Sample program to implement copying elements:
import java.util.ArrayList;
import java.util.Collections;
import java.util.List;
class FirstCode{
public static void main(String[] args
{
List<String> destination_List = new ArrayList<>();
destination_List.add("Python");
destination_List.add("Java");
destination_List.add("C");
destination_List.add("C++");
System.out.println("The Original Destination list is ");
for (int i = 0; i < destination_List.size(); i++) {
}
System.out.println();
List<String> source_List = new ArrayList<>();
source_List.add("JavaScript");
source_List.add("ReactJS");
source_List.add("PHP");
Collections.copy(destination_List, source_List);
System.out.println("The Destination List After copying is ");
for (int i = 0; i < destination_List.size(); i++) {
System.out.print(destination_List.get(i) + " ");
}
}
}
Output:
The Original Destination list is Python Java C C++
The Destination List After copying is
JavaScript ReactJS PHP
5. Disjoint Collection in Java
The java.util.Collections.disjoint() method is used to check if the given collections are disjoint or not. Mostly, two collections are said to be disjoint when they have no elements in common. And this method returns true if there are no common elements in the set of collections.

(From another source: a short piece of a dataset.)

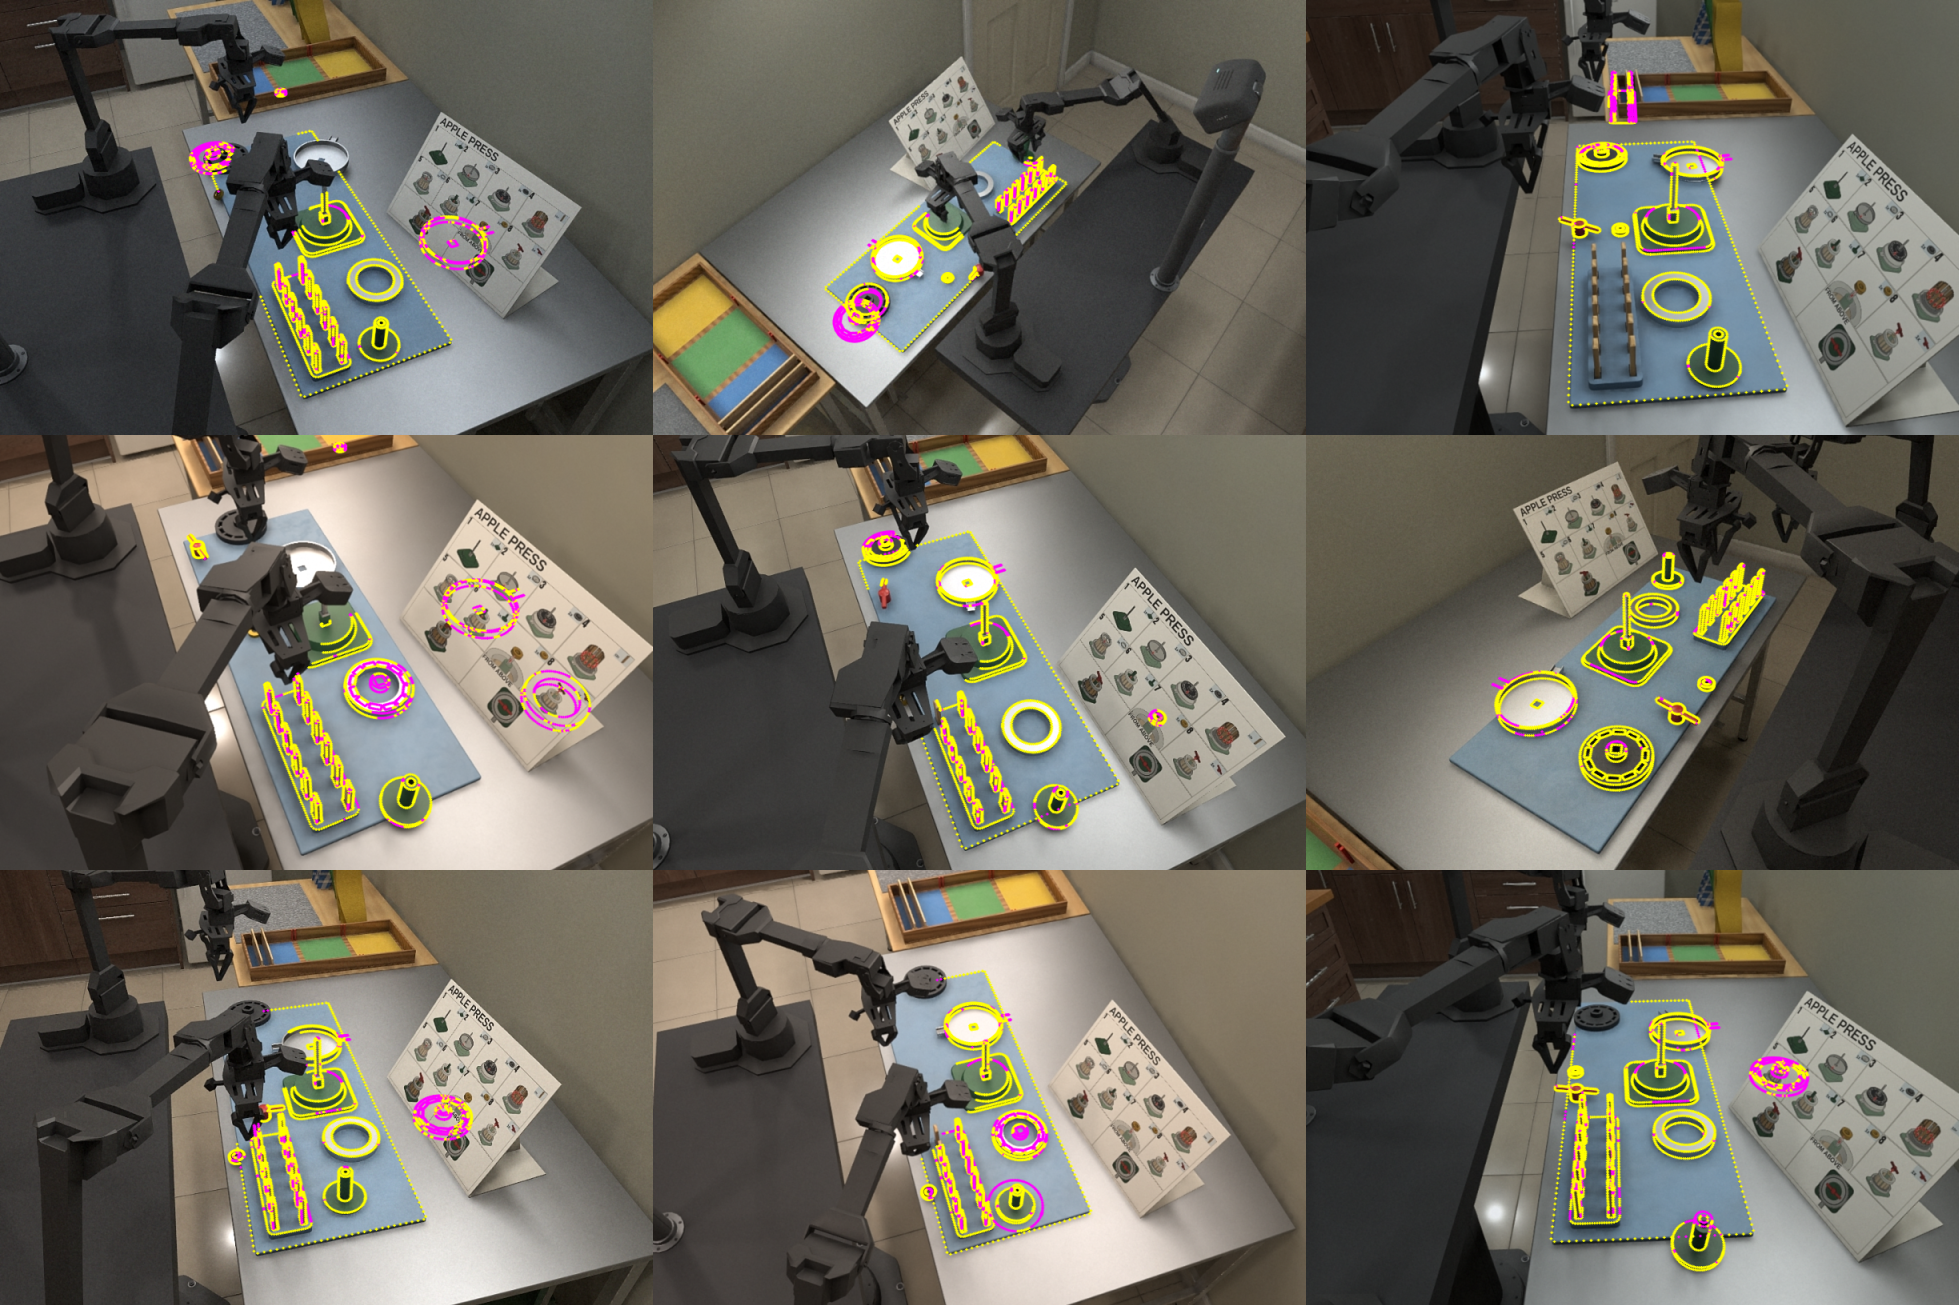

Sample program to implement disjoint collection:
import java.util.ArrayList;
import java.util.Collections;
import java.util.List;
class GFG {
public static void main(String[] args)
{
List<String> list1 = new ArrayList<>();
list1.add("Java");
list1.add("C");
list1.add("C++");
list1.add("Python");
List<String> list2 = new ArrayList<>();
list2.add("JavaScript");
list2.add("ReactJS");
list2.add("PHP");
System.out.println(Collections.disjoint(list1, list2));
}
}
Output:
true
Conclusion:
This article would have helped you understand the Java Collections Class. you can implement the various methods to understand them clearly.